ColourBANG! Getting noticed on YouTube
As the way we watch it continues to evolve, animation may appear to be getting a bit of a rough deal. With the demise of dedicated animation festivals and space dedicated to shorts on our TV screens dwindling to near-nothingness, outlets for animated endeavours are becoming an ever-decreasing commodity here in the UK. In this increasingly bleak landscape it is hardly surprising that animation has found a home on the web, but even sites like YouTube have tight restrictions that affect how much our work is seen by others, dealing hardworking animators yet another blow. Those with a creative drive have to step up their game once again to be noticed in a crowded online video marketplace.
Oli Putland is just one animator claiming a place in this online arena. The creator of a string of hilarious shorts under the banner Clockwork Jerk, he has decided to play the new YouTube algorithm at its own game with his latest series ColourBANG!, a colourful, cheeky, weekly set of shorts premiering this week.
The sketch show is as loud as it is colourful, with sharp, character-led dialogue leading frantic-paced animation that changes each week to introduce new characters and scenarios. We talked to Oli about the process of putting these together.

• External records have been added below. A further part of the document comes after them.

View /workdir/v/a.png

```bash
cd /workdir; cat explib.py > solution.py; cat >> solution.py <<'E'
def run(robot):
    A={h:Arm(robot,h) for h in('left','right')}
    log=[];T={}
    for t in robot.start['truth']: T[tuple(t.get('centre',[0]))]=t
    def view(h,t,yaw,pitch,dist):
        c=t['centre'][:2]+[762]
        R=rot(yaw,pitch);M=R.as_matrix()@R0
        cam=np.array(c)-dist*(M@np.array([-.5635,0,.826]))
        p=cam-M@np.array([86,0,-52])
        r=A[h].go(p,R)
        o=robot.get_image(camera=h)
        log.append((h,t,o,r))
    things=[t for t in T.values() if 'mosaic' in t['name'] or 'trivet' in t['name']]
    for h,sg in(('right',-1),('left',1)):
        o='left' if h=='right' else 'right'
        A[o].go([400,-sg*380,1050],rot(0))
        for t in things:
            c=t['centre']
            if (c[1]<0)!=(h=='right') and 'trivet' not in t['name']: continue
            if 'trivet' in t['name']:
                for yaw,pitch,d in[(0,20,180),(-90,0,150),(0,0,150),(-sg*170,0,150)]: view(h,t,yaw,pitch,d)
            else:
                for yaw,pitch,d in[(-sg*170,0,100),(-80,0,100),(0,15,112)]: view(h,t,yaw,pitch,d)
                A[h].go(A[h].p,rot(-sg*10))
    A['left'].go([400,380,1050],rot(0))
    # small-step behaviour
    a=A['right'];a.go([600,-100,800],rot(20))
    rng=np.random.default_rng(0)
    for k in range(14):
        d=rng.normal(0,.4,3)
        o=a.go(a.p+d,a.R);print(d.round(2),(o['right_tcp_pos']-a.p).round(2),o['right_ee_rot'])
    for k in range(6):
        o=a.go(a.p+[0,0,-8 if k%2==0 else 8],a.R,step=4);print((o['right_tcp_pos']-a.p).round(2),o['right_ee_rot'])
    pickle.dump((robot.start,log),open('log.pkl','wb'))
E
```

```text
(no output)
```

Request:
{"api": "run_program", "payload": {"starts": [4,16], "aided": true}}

The whole premise of ColourBANG! is a reaction to YouTube’s rather harsh subscription algorithms. A couple of years ago, if an animator made a short film or indeed anything on YouTube, it would swill around people’s subscription feeds long enough for people to take notice. Since Google changed the way YouTube functions however- in the last year or so, the algorithms now favour regular uploads – minimum of one per week.
Getting noticed on YouTube is fine if you upload a new video every day, working perfectly for the video gameplay uploading Yogcasters and Dewpiepies of the world – but animation is a long process, so creating daily (ha!) or even weekly content is an enormous challenge, one that Oli decided to take head on.
ColourBANG! is the distillation of many ideas and experiments in brevity. I knew I wanted to create something…well-cooked, but I also knew that it had to be made very quickly. This is a series where every episode is launched weekly, like a machine.I’d already had a good training from the likes of Jackie Cockle (Timmy Time, Bob the Builder) who has extremely high standards when it comes to making quality kids programming, but also knows how to get results from managing time and resources effectively – something which YouTube really does demand from its content creators more than any other medium I’ve worked in.
The theme of the whole series can be summarised fairly succinctly by the word ‘Loud’.I don’t think it’s any fluke that my most successful episode of Clockwork Jerk is The Artistic Genius, where a mad artist just vomits up coloured puke and gives them all arbitrary prices. It’s essentially one loud joke, brashly told. It’s ColourBANG! in full 3D.In YouTube land you have to grab people by the throat in the first few seconds, so I wanted to make something rather like the video equivalent of the 3 image comic strip you get at the back of newspapers.An unconscious rule has been to have at least one character who is nuts in every episode. That way, there is an agitant to excite the sketch into a frenzy. It’s also very enjoyable to draw the mad and the angry and it is very pleasurable to look at – even on mute!
I’ve happily worked with YouTubers many times before. Dan Tomlinson and Dave Brain’s Guksack channel was my first partnership. However this is pretty much the first project to make an appearance on my channel that I’ve actually asked for collaborative help with myself. Two of whom are animators themselves:Harry Partridge (Who I’ve worked with briefly in the past on one of his videos – his work is amazing)Hans Van Harken (Whose animation and voice acting I’ve always admired)The rest are fellow You-tubers who I’ve worked with, such as Stuart Ashen (I made the entire title sequence for his feature film a year ago) and Larry Bundy Jr, who has been in short films that I made with Stuart as well.I also worked with Sarah Williams who is a good friend and an excellent artist, and through Hans, a very talented vocal artist called Michael Johnston.
Since ColourBANG! is constrained by harsh production schedules, obviously the animation has taken a bit of a hit in terms of quality, so it was vital that the voices were very much the focal point of the series and that the animation just ‘enhances’ what is already there. I’ve got an episode where Harry Partridge plays a spoiled brat of a King who decides he wants to eat people. I sent him the script and voiced the king myself to give him an idea of how I’d like it to be done, but also asked him to ignore it and do it the way he wanted to do it too. I got this email back which was full of self-deprecation saying that he wasn’t sure he’d done a good job. When I heard it back, it was as if Rik Mayall had been called back into life for one last performance! It was amazing. A real treat to animate to. I couldn’t thank him enough!
http://youtu.be/mOvjUnGMoiI
While animating the stop motion elements of ColourBANG! I discovered that I could move the body parts around in ways I really didn’t expect. During a shot, an arm can become a neck. A leg becomes a nose. Arms a torso etc. So long as the pose works, the viewer joins the dots together and just gets it. It’s very liberating and feels it like you’re channelling Picasso! A cubist abstract impressionism with boobs and vomit!